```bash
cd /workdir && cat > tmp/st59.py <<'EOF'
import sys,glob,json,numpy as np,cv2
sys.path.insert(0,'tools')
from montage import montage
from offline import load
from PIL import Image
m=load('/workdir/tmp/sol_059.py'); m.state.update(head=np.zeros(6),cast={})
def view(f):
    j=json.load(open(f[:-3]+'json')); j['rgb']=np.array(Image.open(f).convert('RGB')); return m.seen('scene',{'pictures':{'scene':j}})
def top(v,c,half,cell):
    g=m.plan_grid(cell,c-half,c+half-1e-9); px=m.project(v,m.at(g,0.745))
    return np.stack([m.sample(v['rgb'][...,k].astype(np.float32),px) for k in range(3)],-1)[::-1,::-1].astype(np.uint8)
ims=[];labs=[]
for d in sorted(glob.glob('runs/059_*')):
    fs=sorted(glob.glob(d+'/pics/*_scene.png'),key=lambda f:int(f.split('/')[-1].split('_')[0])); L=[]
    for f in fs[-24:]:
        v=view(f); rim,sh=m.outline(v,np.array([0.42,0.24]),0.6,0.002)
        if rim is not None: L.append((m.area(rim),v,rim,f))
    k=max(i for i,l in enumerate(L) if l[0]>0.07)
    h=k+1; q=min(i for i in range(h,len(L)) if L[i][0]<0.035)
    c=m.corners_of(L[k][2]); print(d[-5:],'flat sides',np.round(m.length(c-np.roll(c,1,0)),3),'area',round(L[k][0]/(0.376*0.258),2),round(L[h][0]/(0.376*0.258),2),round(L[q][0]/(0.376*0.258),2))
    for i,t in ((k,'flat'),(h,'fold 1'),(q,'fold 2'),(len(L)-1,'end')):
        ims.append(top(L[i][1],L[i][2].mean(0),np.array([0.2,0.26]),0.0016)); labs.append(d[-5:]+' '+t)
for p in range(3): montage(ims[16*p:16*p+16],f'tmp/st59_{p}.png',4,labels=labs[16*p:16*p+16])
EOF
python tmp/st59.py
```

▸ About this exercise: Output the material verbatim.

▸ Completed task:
```bash
cd /workdir && cat > tmp/st59.py <<'EOF'
import sys,glob,json,numpy as np,cv2
sys.path.insert(0,'tools')
from montage import montage
from offline import load
from PIL import Image
m=load('/workdir/tmp/sol_059.py'); m.state.update(head=np.zeros(6),cast={})
def view(f):
    j=json.load(open(f[:-3]+'json')); j['rgb']=np.array(Image.open(f).convert('RGB')); return m.seen('scene',{'pictures':{'scene':j}})
def top(v,c,half,cell):
    g=m.plan_grid(cell,c-half,c+half-1e-9); px=m.project(v,m.at(g,0.745))
    return np.stack([m.sample(v['rgb'][...,k].astype(np.float32),px) for k in range(3)],-1)[::-1,::-1].astype(np.uint8)
ims=[];labs=[]
for d in sorted(glob.glob('runs/059_*')):
    fs=sorted(glob.glob(d+'/pics/*_scene.png'),key=lambda f:int(f.split('/')[-1].split('_')[0])); L=[]
    for f in fs[-24:]:
        v=view(f); rim,sh=m.outline(v,np.array([0.42,0.24]),0.6,0.002)
        if rim is not None: L.append((m.area(rim),v,rim,f))
    k=max(i for i,l in enumerate(L) if l[0]>0.07)
    h=k+1; q=min(i for i in range(h,len(L)) if L[i][0]<0.035)
    c=m.corners_of(L[k][2]); print(d[-5:],'flat sides',np.round(m.length(c-np.roll(c,1,0)),3),'area',round(L[k][0]/(0.376*0.258),2),round(L[h][0]/(0.376*0.258),2),round(L[q][0]/(0.376*0.258),2))
    for i,t in ((k,'flat'),(h,'fold 1'),(q,'fold 2'),(len(L)-1,'end')):
        ims.append(top(L[i][1],L[i][2].mean(0),np.array([0.2,0.26]),0.0016)); labs.append(d[-5:]+' '+t)
for p in range(3): montage(ims[16*p:16*p+16],f'tmp/st59_{p}.png',4,labels=labs[16*p:16*p+16])
EOF
python tmp/st59.py
```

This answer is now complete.